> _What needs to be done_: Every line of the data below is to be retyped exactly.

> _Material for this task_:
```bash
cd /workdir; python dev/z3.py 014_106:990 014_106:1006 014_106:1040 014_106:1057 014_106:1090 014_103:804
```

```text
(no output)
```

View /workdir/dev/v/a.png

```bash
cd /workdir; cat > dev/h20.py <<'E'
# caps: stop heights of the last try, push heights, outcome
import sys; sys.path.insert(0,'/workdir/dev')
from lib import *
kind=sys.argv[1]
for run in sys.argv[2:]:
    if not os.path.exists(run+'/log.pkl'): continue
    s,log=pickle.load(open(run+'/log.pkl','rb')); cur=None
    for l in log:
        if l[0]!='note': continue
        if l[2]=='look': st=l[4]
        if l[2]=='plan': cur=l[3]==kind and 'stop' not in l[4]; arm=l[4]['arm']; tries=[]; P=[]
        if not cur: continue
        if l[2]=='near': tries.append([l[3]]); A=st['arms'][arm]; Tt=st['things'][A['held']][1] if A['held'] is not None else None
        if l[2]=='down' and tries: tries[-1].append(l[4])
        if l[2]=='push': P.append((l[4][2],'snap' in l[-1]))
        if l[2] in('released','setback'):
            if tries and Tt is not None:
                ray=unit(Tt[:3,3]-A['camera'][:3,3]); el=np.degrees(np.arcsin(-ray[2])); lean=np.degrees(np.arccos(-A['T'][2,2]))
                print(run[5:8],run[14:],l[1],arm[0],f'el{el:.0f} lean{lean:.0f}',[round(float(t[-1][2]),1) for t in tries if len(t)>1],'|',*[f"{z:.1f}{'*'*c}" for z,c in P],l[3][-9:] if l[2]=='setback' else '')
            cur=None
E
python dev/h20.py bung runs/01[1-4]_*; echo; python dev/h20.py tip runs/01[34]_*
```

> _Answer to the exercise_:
```bash
cd /workdir; python dev/z3.py 014_106:990 014_106:1006 014_106:1040 014_106:1057 014_106:1090 014_103:804
```

```text
(no output)
```

View /workdir/dev/v/a.png

```bash
cd /workdir; cat > dev/h20.py <<'E'
# caps: stop heights of the last try, push heights, outcome
import sys; sys.path.insert(0,'/workdir/dev')
from lib import *
kind=sys.argv[1]
for run in sys.argv[2:]:
    if not os.path.exists(run+'/log.pkl'): continue
    s,log=pickle.load(open(run+'/log.pkl','rb')); cur=None
    for l in log:
        if l[0]!='note': continue
        if l[2]=='look': st=l[4]
        if l[2]=='plan': cur=l[3]==kind and 'stop' not in l[4]; arm=l[4]['arm']; tries=[]; P=[]
        if not cur: continue
        if l[2]=='near': tries.append([l[3]]); A=st['arms'][arm]; Tt=st['things'][A['held']][1] if A['held'] is not None else None
        if l[2]=='down' and tries: tries[-1].append(l[4])
        if l[2]=='push': P.append((l[4][2],'snap' in l[-1]))
        if l[2] in('released','setback'):
            if tries and Tt is not None:
                ray=unit(Tt[:3,3]-A['camera'][:3,3]); el=np.degrees(np.arcsin(-ray[2])); lean=np.degrees(np.arccos(-A['T'][2,2]))
                print(run[5:8],run[14:],l[1],arm[0],f'el{el:.0f} lean{lean:.0f}',[round(float(t[-1][2]),1) for t in tries if len(t)>1],'|',*[f"{z:.1f}{'*'*c}" for z,c in P],l[3][-9:] if l[2]=='setback' else '')
            cur=None
E
python dev/h20.py bung runs/01[1-4]_*; echo; python dev/h20.py tip runs/01[34]_*
```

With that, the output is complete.